Sinema Georgia kembali mendapatkan angin segar setelah sekian lama mengalami kebuntuan kreatif. Dengan dua film yang terpilih untuk meraih Oscar, salah satunya dinominasikan untuk Golden Globe, para sutradara Georgia telah bangkit dari keterpurukan industri film, menunjukkan bahwa bahkan dengan sumber daya yang terbatas pun dimungkinkan untuk membuat film kelas dunia.

Banyak penggemar film mengaitkan pencapaian Georgia baru-baru ini dengan warisan filmnya yang kaya, yang diberikan penghormatan oleh Museum of Modern Art di New York pada bulan September lalu dengan retrospektif film Georgia terbesar yang pernah ditayangkan di Amerika Serikat. Warisan film Georgia dapat ditelusuri kembali ke proyeksi pertama sebuah film pada 16 November 1896, yang mendahului pemutaran pertama di banyak negara Eropa Barat.

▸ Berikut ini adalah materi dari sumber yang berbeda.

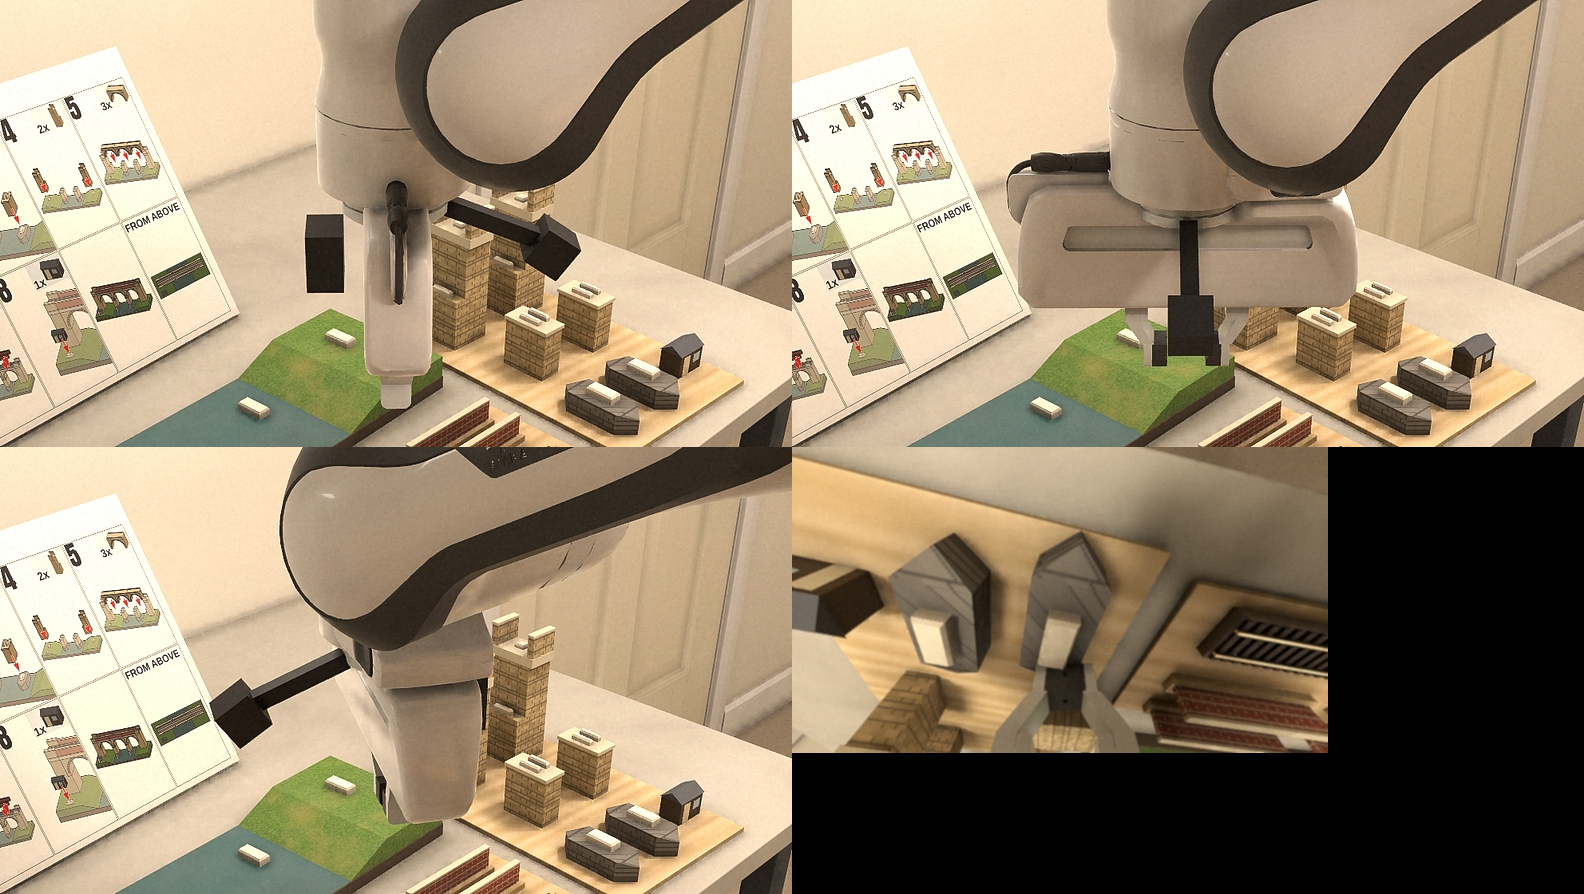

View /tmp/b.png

Ketika Bolshevik mengambil alih kekuasaan pada tahun 1921, sinema Georgia sudah mapan, telah memproduksi beberapa film dokumenter dan film panjang pertama di dunia. Selama 70 tahun berikutnya, sinematografi Georgia berkembang pesat dengan sutradara inovatif, seperti Mikheil Kalatozov, yang mahakaryanya, “The Cranes Are Flying”, menjadi pemenang hadiah Palme d’Or Soviet pertama di Festival Film Cannes pada tahun 1957.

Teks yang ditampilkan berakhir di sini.